Yes, Kurtz is Irala. He is beyond civilization. It stinks to him. Irala founded Asunción, he made the settlement the capital, but he himself lived in a jungle fortress on the Río Paraguay. He empowers himself. He runs the new colony without a mandate, sometimes with sometimes without a superior. He appoints himself captain general and starts "a wild soldier rule". 

Irala is the prototype of the "violent adventurer". He follows the Río Paraguay and founds Asunción. He begins to target the locals. The original population impoverishes and dies.

"Irala's harsh arbitrary rule and suck-out system do not allow for prosperous conditions to arise."

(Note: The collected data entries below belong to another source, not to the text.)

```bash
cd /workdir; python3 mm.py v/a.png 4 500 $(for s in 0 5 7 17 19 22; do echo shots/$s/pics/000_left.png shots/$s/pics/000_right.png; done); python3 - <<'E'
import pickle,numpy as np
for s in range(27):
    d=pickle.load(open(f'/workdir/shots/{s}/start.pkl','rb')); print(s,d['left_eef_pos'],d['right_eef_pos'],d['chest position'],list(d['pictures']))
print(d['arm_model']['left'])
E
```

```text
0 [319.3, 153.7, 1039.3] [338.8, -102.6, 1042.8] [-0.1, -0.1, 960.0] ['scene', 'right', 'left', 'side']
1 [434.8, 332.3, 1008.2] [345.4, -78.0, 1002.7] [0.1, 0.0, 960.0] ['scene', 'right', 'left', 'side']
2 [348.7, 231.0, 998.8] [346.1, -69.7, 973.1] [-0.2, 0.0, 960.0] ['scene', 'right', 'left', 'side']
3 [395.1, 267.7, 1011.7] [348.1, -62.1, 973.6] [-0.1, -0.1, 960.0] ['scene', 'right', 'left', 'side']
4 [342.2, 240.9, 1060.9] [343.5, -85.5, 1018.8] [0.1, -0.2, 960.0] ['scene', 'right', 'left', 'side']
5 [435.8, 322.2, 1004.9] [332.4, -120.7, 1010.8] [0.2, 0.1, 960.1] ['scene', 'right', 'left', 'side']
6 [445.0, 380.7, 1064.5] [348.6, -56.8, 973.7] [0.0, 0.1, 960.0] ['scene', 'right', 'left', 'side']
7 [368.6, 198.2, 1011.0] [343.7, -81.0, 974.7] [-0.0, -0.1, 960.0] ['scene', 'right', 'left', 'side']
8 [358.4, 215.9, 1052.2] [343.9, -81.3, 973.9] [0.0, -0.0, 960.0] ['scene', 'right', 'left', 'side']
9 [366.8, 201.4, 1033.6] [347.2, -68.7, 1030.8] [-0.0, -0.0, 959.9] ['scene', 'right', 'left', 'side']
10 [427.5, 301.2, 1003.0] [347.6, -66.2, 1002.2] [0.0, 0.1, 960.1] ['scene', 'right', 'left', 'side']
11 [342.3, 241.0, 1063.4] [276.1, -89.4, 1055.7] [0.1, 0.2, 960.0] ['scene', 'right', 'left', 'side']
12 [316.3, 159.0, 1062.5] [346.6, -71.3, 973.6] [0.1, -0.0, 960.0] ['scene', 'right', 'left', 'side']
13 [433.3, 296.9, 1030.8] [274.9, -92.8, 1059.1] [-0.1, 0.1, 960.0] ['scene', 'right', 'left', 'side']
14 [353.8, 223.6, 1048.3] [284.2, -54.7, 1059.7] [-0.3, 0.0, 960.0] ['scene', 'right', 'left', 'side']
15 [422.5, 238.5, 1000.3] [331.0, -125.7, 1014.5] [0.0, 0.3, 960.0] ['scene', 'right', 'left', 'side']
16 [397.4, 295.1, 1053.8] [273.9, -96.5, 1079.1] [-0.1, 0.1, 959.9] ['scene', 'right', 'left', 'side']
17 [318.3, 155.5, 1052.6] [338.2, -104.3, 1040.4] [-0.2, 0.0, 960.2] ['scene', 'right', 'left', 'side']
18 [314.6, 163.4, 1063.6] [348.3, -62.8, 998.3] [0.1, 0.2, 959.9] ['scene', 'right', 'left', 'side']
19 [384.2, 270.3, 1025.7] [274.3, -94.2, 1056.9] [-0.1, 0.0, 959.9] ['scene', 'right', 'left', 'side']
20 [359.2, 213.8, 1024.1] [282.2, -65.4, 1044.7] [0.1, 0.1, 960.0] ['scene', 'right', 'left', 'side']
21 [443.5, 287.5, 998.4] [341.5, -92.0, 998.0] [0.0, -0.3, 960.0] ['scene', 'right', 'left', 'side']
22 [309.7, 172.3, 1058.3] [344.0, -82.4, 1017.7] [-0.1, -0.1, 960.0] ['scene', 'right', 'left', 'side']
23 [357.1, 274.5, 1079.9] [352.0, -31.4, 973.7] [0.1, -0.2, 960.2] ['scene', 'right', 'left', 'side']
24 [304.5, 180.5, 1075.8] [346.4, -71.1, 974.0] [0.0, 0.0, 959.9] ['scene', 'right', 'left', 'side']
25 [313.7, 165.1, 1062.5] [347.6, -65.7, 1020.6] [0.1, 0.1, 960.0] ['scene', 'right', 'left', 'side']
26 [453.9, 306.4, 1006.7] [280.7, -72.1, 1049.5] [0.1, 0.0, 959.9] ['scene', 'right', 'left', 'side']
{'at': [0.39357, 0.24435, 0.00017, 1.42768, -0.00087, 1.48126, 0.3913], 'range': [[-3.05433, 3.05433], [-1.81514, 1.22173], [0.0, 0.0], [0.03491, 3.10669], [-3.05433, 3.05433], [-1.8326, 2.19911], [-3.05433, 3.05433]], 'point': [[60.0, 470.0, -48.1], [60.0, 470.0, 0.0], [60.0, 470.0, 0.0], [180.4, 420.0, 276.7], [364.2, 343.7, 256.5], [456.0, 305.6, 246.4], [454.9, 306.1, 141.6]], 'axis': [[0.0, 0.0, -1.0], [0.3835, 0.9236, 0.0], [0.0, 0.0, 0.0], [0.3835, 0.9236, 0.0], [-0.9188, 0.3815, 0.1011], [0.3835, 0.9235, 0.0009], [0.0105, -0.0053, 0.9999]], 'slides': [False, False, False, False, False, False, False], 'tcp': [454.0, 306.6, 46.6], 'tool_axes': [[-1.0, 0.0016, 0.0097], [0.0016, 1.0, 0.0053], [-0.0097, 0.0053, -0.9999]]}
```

All quotes are from Pero Vaz de Caminha. The marine writer accompanied Mendoza to the New World and stayed there as a chronicler of the colonial mischief. His notes are also interesting because he made no secret of his dislikes. He detested the usurpers. This is how he stated: "With Pedro de Mendoza, the last pillar of legal order disappeared from the heavily afflicted colony of Paraguay."

Charles V had appointed his cupbearer Mendoza as governor of the Río de la Plata region, but it took far greater meanness than a simple brutalist like Mendoza could muster to turn Paraguay into a penal colony for the original population. Above all, however, it needed a more powerful one - a megalomaniacal ambition. 

Mendoza wanted a lot, but not everything. Domingo Martínez de Irala wants nothing less than anything else. Irala de facto inherits Mendoza. He rules Paraguay sometimes with and sometimes without the consent of the Spanish crown.